Dziennik ze zdjęć z trasy Groovy, Glitzy i Gucci w wykonaniu Grace VanderWaal

instagram viewer

Samozwańcza piosenkarka i autorka tekstów zwróciła się do lat 70-tych — za pośrednictwem znanych wytwórni i indie ulubieńców — aby wyposażyć swoją trasę koncertową „Ur So Beautiful”.

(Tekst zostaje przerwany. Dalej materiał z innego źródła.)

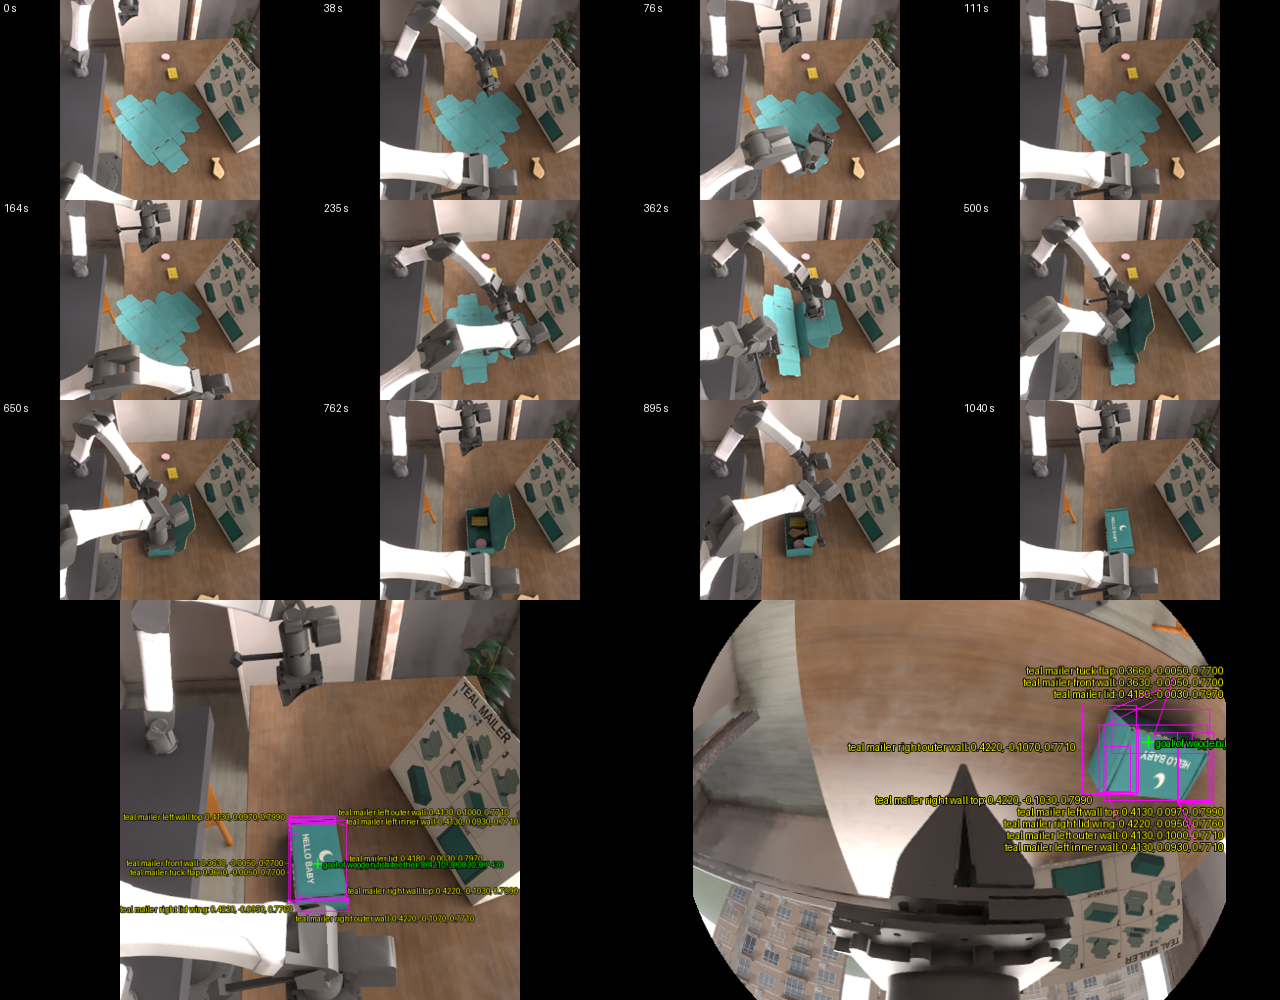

Ostatnio zameldowaliśmy się u Grace VanderWaal wiosną 2018 roku samozwańczy piosenkarz i autor tekstów, wówczas 14-letni, skakał po Greenwich Village Washington Mews, rozmawiająca muzyka i ubrania, a wszystko to, podczas gdy z czułością opiekuje się łóżkiem stokrotek wylewającym się z zestawu skrzynki okienne. W tym czasie VanderWaal była pogrążona w przygotowaniach do 40-randkowego tournee po Ameryce Północnej z Imagine Dragons, gdzie jej ekscentryczne, vintage'owe stroje były dostępne dzięki uprzejmości sprzedawców takich jak Etsy oraz Miejskie wyposażenie, z okazjonalnym kawałkiem wyjętym z szafy jej mamy.

Siedemnaście miesięcy później VanderWaal wciąż koncertuje. Ale tym razem jest to jej własna trasa i to na jej własnych warunkach. Trasa, nazwana „Ur So Beautiful” od singla o tym samym tytule, obejmuje 23 koncerty w miejscach od Lexington w stanie Kentucky po nowojorski Webster Hall.

Zdjęcie: Mary Caroline Russell/Dzięki uprzejmości Grace VanderWaal

VanderWaal wciąż jest samozwańcza — jest też swoim własnym zespołem glam — i ma tyle radości z praktyki, jak zawsze. Jej upodobania bardziej zbliżyły się teraz do lat 70., a swoją uwagę zwróciła na mieszankę „projektantów” przez duże D – sprawdza nazwiska takich jak: Gucci, Chloé, Marc Jacobs a nawet trochę vintage Jean Paul Gaultier — obok bardziej indie ulubieńców; wyrazista i kobieca metka ready-to-wear z Brooklynu Suzanne Rae jest ostatnim faworytem. Jej merch z tras koncertowych również został podniesiony z Pokolenie Zzatwierdzone czapki typu bucket hat i minimalistyczne koszulki z grafiką, wszystkie w mlecznej, stonowanej kolorystyce.

Czy jej formuła stroju na scenie zmieniła się teraz, gdy jest główną gwiazdą własnego programu? Nie chodzi o ubieranie się dla siebie i tylko dla siebie. „Nie jestem wielkim człowiekiem marki. Nie patrzę na metkę ani nazwę. Nie zamierzam widzieć przedmiotu i mówić: „Och, nie noszę go, bo to nie jest couture” – mówi. „Uwielbiam kolory lat 70., kolorowe rzeczy i domowe rzeczy, podarte kawałki i wstążki”. Tutaj VanderWaal bierze Fashionistka na przejażdżkę, od tupania w butach Marca Jacobsa poza sceną po glazurę w stosach brokatu przed pokazem.

Grace-Vanderwaal-style-foto-pamiętnik-20
Grace-Vanderwaal-style-foto-pamiętnik-1
Grace-Vanderwaal-style-foto-pamiętnik-3

17

Galeria

17 Obrazy

Zdjęcie na stronie głównej: Andy Barron/Dzięki uprzejmości Grace VanderWaal

Bądź na bieżąco z najnowszymi trendami, nowościami i osobami kształtującymi branżę modową. Zapisz się do naszego codziennego biuletynu.